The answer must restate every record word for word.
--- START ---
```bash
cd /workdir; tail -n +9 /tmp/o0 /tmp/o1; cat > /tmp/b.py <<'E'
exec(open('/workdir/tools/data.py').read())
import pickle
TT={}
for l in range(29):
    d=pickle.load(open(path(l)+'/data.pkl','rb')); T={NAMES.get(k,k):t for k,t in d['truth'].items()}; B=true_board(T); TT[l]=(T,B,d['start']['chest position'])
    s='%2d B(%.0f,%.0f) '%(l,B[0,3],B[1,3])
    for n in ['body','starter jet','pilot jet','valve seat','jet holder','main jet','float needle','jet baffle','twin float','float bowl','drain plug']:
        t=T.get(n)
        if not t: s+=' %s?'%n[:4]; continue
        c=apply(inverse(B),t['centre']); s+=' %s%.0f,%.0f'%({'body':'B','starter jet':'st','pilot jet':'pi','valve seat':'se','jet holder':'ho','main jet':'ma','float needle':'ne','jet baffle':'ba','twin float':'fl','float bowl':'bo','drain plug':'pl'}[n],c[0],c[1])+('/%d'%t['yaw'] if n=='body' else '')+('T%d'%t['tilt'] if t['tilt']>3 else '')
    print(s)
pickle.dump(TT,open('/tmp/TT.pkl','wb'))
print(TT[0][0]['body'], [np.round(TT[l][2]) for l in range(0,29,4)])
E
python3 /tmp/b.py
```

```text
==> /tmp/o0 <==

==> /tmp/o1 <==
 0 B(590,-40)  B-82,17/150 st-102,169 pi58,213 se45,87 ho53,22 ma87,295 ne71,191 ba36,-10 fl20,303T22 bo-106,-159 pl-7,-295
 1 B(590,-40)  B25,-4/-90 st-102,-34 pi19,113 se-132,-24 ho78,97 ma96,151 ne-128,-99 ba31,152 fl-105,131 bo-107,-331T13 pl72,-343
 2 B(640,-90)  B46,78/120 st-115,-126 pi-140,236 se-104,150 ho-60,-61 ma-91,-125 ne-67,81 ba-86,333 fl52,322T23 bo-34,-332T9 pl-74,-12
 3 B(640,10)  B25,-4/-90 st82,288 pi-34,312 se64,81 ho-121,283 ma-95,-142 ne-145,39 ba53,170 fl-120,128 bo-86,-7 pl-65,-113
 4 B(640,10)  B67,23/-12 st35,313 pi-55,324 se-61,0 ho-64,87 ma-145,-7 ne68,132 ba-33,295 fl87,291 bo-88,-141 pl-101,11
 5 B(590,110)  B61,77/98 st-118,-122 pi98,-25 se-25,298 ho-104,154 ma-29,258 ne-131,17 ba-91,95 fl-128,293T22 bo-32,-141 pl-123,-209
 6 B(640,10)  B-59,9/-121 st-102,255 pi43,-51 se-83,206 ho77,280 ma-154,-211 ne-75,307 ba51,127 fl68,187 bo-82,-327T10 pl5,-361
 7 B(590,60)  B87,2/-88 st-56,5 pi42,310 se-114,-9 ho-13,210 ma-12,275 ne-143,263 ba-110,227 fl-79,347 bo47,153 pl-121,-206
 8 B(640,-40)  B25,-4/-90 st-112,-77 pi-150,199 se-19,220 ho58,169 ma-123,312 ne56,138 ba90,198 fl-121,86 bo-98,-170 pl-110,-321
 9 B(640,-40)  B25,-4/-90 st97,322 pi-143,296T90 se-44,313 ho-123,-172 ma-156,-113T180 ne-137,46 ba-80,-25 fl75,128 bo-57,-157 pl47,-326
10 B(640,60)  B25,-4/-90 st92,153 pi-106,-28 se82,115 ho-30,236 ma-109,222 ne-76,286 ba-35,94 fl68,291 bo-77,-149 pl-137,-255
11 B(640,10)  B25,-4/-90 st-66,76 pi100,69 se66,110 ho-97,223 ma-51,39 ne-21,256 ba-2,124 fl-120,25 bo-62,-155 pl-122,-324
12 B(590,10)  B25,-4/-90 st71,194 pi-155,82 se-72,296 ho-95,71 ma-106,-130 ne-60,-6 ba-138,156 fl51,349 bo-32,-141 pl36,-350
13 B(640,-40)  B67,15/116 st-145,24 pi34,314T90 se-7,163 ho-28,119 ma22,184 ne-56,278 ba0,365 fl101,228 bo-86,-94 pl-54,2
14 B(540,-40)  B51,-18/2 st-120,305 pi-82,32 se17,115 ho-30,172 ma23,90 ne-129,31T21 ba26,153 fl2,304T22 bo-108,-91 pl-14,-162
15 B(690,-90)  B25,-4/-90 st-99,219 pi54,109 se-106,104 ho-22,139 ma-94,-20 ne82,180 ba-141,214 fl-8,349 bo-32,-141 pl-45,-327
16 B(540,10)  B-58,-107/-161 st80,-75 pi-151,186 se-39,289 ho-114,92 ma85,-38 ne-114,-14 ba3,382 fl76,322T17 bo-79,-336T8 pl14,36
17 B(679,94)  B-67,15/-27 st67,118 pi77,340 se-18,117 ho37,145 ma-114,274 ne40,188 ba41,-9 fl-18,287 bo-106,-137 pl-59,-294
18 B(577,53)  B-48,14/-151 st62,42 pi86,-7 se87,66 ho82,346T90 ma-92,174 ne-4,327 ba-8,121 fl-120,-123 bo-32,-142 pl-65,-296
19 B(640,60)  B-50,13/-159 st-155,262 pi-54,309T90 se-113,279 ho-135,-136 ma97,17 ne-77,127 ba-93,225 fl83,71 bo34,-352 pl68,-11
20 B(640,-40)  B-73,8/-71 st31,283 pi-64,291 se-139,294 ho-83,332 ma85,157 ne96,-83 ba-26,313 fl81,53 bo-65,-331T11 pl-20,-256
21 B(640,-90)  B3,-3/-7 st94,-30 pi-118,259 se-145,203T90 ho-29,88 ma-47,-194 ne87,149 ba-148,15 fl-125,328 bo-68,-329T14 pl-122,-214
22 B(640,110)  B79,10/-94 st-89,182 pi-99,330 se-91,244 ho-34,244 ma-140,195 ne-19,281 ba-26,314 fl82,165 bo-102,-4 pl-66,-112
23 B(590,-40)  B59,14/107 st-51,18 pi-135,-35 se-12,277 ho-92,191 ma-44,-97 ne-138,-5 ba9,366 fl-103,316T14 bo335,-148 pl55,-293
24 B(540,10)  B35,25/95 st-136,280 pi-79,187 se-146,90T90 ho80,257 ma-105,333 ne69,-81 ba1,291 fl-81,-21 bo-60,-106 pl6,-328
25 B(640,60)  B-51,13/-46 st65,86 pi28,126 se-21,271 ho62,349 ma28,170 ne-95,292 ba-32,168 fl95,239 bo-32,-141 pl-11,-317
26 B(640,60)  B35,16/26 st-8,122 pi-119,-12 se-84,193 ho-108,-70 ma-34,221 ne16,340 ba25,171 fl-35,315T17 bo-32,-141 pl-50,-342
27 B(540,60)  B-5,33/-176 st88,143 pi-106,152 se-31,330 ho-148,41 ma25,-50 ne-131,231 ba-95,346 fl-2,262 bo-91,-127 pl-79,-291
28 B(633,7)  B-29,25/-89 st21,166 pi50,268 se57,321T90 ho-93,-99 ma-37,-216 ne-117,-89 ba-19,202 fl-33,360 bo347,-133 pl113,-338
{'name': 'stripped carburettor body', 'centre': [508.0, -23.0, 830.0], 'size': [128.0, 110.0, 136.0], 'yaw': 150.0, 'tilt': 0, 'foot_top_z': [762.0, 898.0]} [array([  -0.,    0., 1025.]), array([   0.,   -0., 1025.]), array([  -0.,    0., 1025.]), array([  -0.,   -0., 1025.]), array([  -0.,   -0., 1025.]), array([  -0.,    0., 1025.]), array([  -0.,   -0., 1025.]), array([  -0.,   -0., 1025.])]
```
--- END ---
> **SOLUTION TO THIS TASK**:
```bash
cd /workdir; tail -n +9 /tmp/o0 /tmp/o1; cat > /tmp/b.py <<'E'
exec(open('/workdir/tools/data.py').read())
import pickle
TT={}
for l in range(29):
    d=pickle.load(open(path(l)+'/data.pkl','rb')); T={NAMES.get(k,k):t for k,t in d['truth'].items()}; B=true_board(T); TT[l]=(T,B,d['start']['chest position'])
    s='%2d B(%.0f,%.0f) '%(l,B[0,3],B[1,3])
    for n in ['body','starter jet','pilot jet','valve seat','jet holder','main jet','float needle','jet baffle','twin float','float bowl','drain plug']:
        t=T.get(n)
        if not t: s+=' %s?'%n[:4]; continue
        c=apply(inverse(B),t['centre']); s+=' %s%.0f,%.0f'%({'body':'B','starter jet':'st','pilot jet':'pi','valve seat':'se','jet holder':'ho','main jet':'ma','float needle':'ne','jet baffle':'ba','twin float':'fl','float bowl':'bo','drain plug':'pl'}[n],c[0],c[1])+('/%d'%t['yaw'] if n=='body' else '')+('T%d'%t['tilt'] if t['tilt']>3 else '')
    print(s)
pickle.dump(TT,open('/tmp/TT.pkl','wb'))
print(TT[0][0]['body'], [np.round(TT[l][2]) for l in range(0,29,4)])
E
python3 /tmp/b.py
```

```text
==> /tmp/o0 <==

==> /tmp/o1 <==
 0 B(590,-40)  B-82,17/150 st-102,169 pi58,213 se45,87 ho53,22 ma87,295 ne71,191 ba36,-10 fl20,303T22 bo-106,-159 pl-7,-295
 1 B(590,-40)  B25,-4/-90 st-102,-34 pi19,113 se-132,-24 ho78,97 ma96,151 ne-128,-99 ba31,152 fl-105,131 bo-107,-331T13 pl72,-343
 2 B(640,-90)  B46,78/120 st-115,-126 pi-140,236 se-104,150 ho-60,-61 ma-91,-125 ne-67,81 ba-86,333 fl52,322T23 bo-34,-332T9 pl-74,-12
 3 B(640,10)  B25,-4/-90 st82,288 pi-34,312 se64,81 ho-121,283 ma-95,-142 ne-145,39 ba53,170 fl-120,128 bo-86,-7 pl-65,-113
 4 B(640,10)  B67,23/-12 st35,313 pi-55,324 se-61,0 ho-64,87 ma-145,-7 ne68,132 ba-33,295 fl87,291 bo-88,-141 pl-101,11
 5 B(590,110)  B61,77/98 st-118,-122 pi98,-25 se-25,298 ho-104,154 ma-29,258 ne-131,17 ba-91,95 fl-128,293T22 bo-32,-141 pl-123,-209
 6 B(640,10)  B-59,9/-121 st-102,255 pi43,-51 se-83,206 ho77,280 ma-154,-211 ne-75,307 ba51,127 fl68,187 bo-82,-327T10 pl5,-361
 7 B(590,60)  B87,2/-88 st-56,5 pi42,310 se-114,-9 ho-13,210 ma-12,275 ne-143,263 ba-110,227 fl-79,347 bo47,153 pl-121,-206
 8 B(640,-40)  B25,-4/-90 st-112,-77 pi-150,199 se-19,220 ho58,169 ma-123,312 ne56,138 ba90,198 fl-121,86 bo-98,-170 pl-110,-321
 9 B(640,-40)  B25,-4/-90 st97,322 pi-143,296T90 se-44,313 ho-123,-172 ma-156,-113T180 ne-137,46 ba-80,-25 fl75,128 bo-57,-157 pl47,-326
10 B(640,60)  B25,-4/-90 st92,153 pi-106,-28 se82,115 ho-30,236 ma-109,222 ne-76,286 ba-35,94 fl68,291 bo-77,-149 pl-137,-255
11 B(640,10)  B25,-4/-90 st-66,76 pi100,69 se66,110 ho-97,223 ma-51,39 ne-21,256 ba-2,124 fl-120,25 bo-62,-155 pl-122,-324
12 B(590,10)  B25,-4/-90 st71,194 pi-155,82 se-72,296 ho-95,71 ma-106,-130 ne-60,-6 ba-138,156 fl51,349 bo-32,-141 pl36,-350
13 B(640,-40)  B67,15/116 st-145,24 pi34,314T90 se-7,163 ho-28,119 ma22,184 ne-56,278 ba0,365 fl101,228 bo-86,-94 pl-54,2
14 B(540,-40)  B51,-18/2 st-120,305 pi-82,32 se17,115 ho-30,172 ma23,90 ne-129,31T21 ba26,153 fl2,304T22 bo-108,-91 pl-14,-162
15 B(690,-90)  B25,-4/-90 st-99,219 pi54,109 se-106,104 ho-22,139 ma-94,-20 ne82,180 ba-141,214 fl-8,349 bo-32,-141 pl-45,-327
16 B(540,10)  B-58,-107/-161 st80,-75 pi-151,186 se-39,289 ho-114,92 ma85,-38 ne-114,-14 ba3,382 fl76,322T17 bo-79,-336T8 pl14,36
17 B(679,94)  B-67,15/-27 st67,118 pi77,340 se-18,117 ho37,145 ma-114,274 ne40,188 ba41,-9 fl-18,287 bo-106,-137 pl-59,-294
18 B(577,53)  B-48,14/-151 st62,42 pi86,-7 se87,66 ho82,346T90 ma-92,174 ne-4,327 ba-8,121 fl-120,-123 bo-32,-142 pl-65,-296
19 B(640,60)  B-50,13/-159 st-155,262 pi-54,309T90 se-113,279 ho-135,-136 ma97,17 ne-77,127 ba-93,225 fl83,71 bo34,-352 pl68,-11
20 B(640,-40)  B-73,8/-71 st31,283 pi-64,291 se-139,294 ho-83,332 ma85,157 ne96,-83 ba-26,313 fl81,53 bo-65,-331T11 pl-20,-256
21 B(640,-90)  B3,-3/-7 st94,-30 pi-118,259 se-145,203T90 ho-29,88 ma-47,-194 ne87,149 ba-148,15 fl-125,328 bo-68,-329T14 pl-122,-214
22 B(640,110)  B79,10/-94 st-89,182 pi-99,330 se-91,244 ho-34,244 ma-140,195 ne-19,281 ba-26,314 fl82,165 bo-102,-4 pl-66,-112
23 B(590,-40)  B59,14/107 st-51,18 pi-135,-35 se-12,277 ho-92,191 ma-44,-97 ne-138,-5 ba9,366 fl-103,316T14 bo335,-148 pl55,-293
24 B(540,10)  B35,25/95 st-136,280 pi-79,187 se-146,90T90 ho80,257 ma-105,333 ne69,-81 ba1,291 fl-81,-21 bo-60,-106 pl6,-328
25 B(640,60)  B-51,13/-46 st65,86 pi28,126 se-21,271 ho62,349 ma28,170 ne-95,292 ba-32,168 fl95,239 bo-32,-141 pl-11,-317
26 B(640,60)  B35,16/26 st-8,122 pi-119,-12 se-84,193 ho-108,-70 ma-34,221 ne16,340 ba25,171 fl-35,315T17 bo-32,-141 pl-50,-342
27 B(540,60)  B-5,33/-176 st88,143 pi-106,152 se-31,330 ho-148,41 ma25,-50 ne-131,231 ba-95,346 fl-2,262 bo-91,-127 pl-79,-291
28 B(633,7)  B-29,25/-89 st21,166 pi50,268 se57,321T90 ho-93,-99 ma-37,-216 ne-117,-89 ba-19,202 fl-33,360 bo347,-133 pl113,-338
{'name': 'stripped carburettor body', 'centre': [508.0, -23.0, 830.0], 'size': [128.0, 110.0, 136.0], 'yaw': 150.0, 'tilt': 0, 'foot_top_z': [762.0, 898.0]} [array([  -0.,    0., 1025.]), array([   0.,   -0., 1025.]), array([  -0.,    0., 1025.]), array([  -0.,   -0., 1025.]), array([  -0.,   -0., 1025.]), array([  -0.,    0., 1025.]), array([  -0.,   -0., 1025.]), array([  -0.,   -0., 1025.])]
```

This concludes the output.